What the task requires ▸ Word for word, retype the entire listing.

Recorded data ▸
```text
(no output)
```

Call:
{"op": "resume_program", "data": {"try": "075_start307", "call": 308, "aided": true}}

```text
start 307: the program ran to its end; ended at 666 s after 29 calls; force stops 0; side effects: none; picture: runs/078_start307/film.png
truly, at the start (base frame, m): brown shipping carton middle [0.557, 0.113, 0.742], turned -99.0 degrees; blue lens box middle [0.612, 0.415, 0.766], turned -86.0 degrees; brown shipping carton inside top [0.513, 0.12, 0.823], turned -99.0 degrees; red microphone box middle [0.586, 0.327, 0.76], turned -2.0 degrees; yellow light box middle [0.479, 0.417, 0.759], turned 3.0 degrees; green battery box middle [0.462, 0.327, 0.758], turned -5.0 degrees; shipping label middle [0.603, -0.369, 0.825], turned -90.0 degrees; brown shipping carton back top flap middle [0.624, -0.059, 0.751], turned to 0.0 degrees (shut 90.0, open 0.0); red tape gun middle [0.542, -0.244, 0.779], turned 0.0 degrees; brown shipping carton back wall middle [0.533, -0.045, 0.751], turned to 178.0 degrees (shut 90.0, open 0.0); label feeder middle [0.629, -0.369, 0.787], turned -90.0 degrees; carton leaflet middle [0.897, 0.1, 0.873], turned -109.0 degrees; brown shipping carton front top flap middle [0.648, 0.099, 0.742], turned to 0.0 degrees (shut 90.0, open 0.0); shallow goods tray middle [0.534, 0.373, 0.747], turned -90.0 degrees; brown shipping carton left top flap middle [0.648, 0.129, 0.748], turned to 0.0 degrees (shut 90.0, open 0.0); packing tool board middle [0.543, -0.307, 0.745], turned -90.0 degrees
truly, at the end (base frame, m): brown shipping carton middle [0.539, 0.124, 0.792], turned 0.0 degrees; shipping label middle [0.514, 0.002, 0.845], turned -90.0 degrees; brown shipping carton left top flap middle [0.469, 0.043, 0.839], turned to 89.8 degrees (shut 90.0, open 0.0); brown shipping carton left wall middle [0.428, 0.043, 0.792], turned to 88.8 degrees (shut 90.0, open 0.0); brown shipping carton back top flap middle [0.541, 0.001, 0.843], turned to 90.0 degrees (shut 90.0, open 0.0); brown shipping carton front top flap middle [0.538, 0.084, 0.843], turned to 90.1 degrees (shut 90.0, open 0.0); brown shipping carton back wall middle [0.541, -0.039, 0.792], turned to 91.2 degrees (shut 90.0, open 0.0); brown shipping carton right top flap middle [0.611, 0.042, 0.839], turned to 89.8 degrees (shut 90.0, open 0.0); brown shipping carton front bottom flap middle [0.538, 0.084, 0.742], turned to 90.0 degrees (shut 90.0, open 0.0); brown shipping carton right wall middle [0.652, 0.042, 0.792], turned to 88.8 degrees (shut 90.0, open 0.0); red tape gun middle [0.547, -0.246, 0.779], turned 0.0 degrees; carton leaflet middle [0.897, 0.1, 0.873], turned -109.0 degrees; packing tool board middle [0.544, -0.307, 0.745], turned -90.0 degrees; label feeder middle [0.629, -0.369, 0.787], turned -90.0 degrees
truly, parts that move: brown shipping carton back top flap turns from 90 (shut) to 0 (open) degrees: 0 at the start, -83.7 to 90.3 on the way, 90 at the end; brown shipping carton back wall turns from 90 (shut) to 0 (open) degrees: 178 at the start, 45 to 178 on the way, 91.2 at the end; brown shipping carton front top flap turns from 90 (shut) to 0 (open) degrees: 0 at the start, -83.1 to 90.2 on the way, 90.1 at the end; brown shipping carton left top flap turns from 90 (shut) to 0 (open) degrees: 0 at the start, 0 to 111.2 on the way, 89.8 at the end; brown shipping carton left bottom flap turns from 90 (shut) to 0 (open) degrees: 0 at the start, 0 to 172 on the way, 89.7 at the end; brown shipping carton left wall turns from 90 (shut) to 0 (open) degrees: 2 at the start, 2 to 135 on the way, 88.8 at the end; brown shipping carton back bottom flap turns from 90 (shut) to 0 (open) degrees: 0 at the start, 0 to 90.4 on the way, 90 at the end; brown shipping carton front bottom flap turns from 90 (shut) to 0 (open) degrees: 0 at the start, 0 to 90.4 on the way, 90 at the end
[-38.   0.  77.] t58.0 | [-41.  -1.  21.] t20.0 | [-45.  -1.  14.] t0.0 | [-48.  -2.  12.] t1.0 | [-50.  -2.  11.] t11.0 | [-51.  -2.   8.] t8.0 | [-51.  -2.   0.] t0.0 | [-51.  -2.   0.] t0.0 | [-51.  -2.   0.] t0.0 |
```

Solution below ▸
```text
(no output)
```

Call:
{"op": "resume_program", "data": {"try": "075_start307", "call": 308, "aided": true}}

```text
start 307: the program ran to its end; ended at 666 s after 29 calls; force stops 0; side effects: none; picture: runs/078_start307/film.png
truly, at the start (base frame, m): brown shipping carton middle [0.557, 0.113, 0.742], turned -99.0 degrees; blue lens box middle [0.612, 0.415, 0.766], turned -86.0 degrees; brown shipping carton inside top [0.513, 0.12, 0.823], turned -99.0 degrees; red microphone box middle [0.586, 0.327, 0.76], turned -2.0 degrees; yellow light box middle [0.479, 0.417, 0.759], turned 3.0 degrees; green battery box middle [0.462, 0.327, 0.758], turned -5.0 degrees; shipping label middle [0.603, -0.369, 0.825], turned -90.0 degrees; brown shipping carton back top flap middle [0.624, -0.059, 0.751], turned to 0.0 degrees (shut 90.0, open 0.0); red tape gun middle [0.542, -0.244, 0.779], turned 0.0 degrees; brown shipping carton back wall middle [0.533, -0.045, 0.751], turned to 178.0 degrees (shut 90.0, open 0.0); label feeder middle [0.629, -0.369, 0.787], turned -90.0 degrees; carton leaflet middle [0.897, 0.1, 0.873], turned -109.0 degrees; brown shipping carton front top flap middle [0.648, 0.099, 0.742], turned to 0.0 degrees (shut 90.0, open 0.0); shallow goods tray middle [0.534, 0.373, 0.747], turned -90.0 degrees; brown shipping carton left top flap middle [0.648, 0.129, 0.748], turned to 0.0 degrees (shut 90.0, open 0.0); packing tool board middle [0.543, -0.307, 0.745], turned -90.0 degrees
truly, at the end (base frame, m): brown shipping carton middle [0.539, 0.124, 0.792], turned 0.0 degrees; shipping label middle [0.514, 0.002, 0.845], turned -90.0 degrees; brown shipping carton left top flap middle [0.469, 0.043, 0.839], turned to 89.8 degrees (shut 90.0, open 0.0); brown shipping carton left wall middle [0.428, 0.043, 0.792], turned to 88.8 degrees (shut 90.0, open 0.0); brown shipping carton back top flap middle [0.541, 0.001, 0.843], turned to 90.0 degrees (shut 90.0, open 0.0); brown shipping carton front top flap middle [0.538, 0.084, 0.843], turned to 90.1 degrees (shut 90.0, open 0.0); brown shipping carton back wall middle [0.541, -0.039, 0.792], turned to 91.2 degrees (shut 90.0, open 0.0); brown shipping carton right top flap middle [0.611, 0.042, 0.839], turned to 89.8 degrees (shut 90.0, open 0.0); brown shipping carton front bottom flap middle [0.538, 0.084, 0.742], turned to 90.0 degrees (shut 90.0, open 0.0); brown shipping carton right wall middle [0.652, 0.042, 0.792], turned to 88.8 degrees (shut 90.0, open 0.0); red tape gun middle [0.547, -0.246, 0.779], turned 0.0 degrees; carton leaflet middle [0.897, 0.1, 0.873], turned -109.0 degrees; packing tool board middle [0.544, -0.307, 0.745], turned -90.0 degrees; label feeder middle [0.629, -0.369, 0.787], turned -90.0 degrees
truly, parts that move: brown shipping carton back top flap turns from 90 (shut) to 0 (open) degrees: 0 at the start, -83.7 to 90.3 on the way, 90 at the end; brown shipping carton back wall turns from 90 (shut) to 0 (open) degrees: 178 at the start, 45 to 178 on the way, 91.2 at the end; brown shipping carton front top flap turns from 90 (shut) to 0 (open) degrees: 0 at the start, -83.1 to 90.2 on the way, 90.1 at the end; brown shipping carton left top flap turns from 90 (shut) to 0 (open) degrees: 0 at the start, 0 to 111.2 on the way, 89.8 at the end; brown shipping carton left bottom flap turns from 90 (shut) to 0 (open) degrees: 0 at the start, 0 to 172 on the way, 89.7 at the end; brown shipping carton left wall turns from 90 (shut) to 0 (open) degrees: 2 at the start, 2 to 135 on the way, 88.8 at the end; brown shipping carton back bottom flap turns from 90 (shut) to 0 (open) degrees: 0 at the start, 0 to 90.4 on the way, 90 at the end; brown shipping carton front bottom flap turns from 90 (shut) to 0 (open) degrees: 0 at the start, 0 to 90.4 on the way, 90 at the end
[-38.   0.  77.] t58.0 | [-41.  -1.  21.] t20.0 | [-45.  -1.  14.] t0.0 | [-48.  -2.  12.] t1.0 | [-50.  -2.  11.] t11.0 | [-51.  -2.   8.] t8.0 | [-51.  -2.   0.] t0.0 | [-51.  -2.   0.] t0.0 | [-51.  -2.   0.] t0.0 |
```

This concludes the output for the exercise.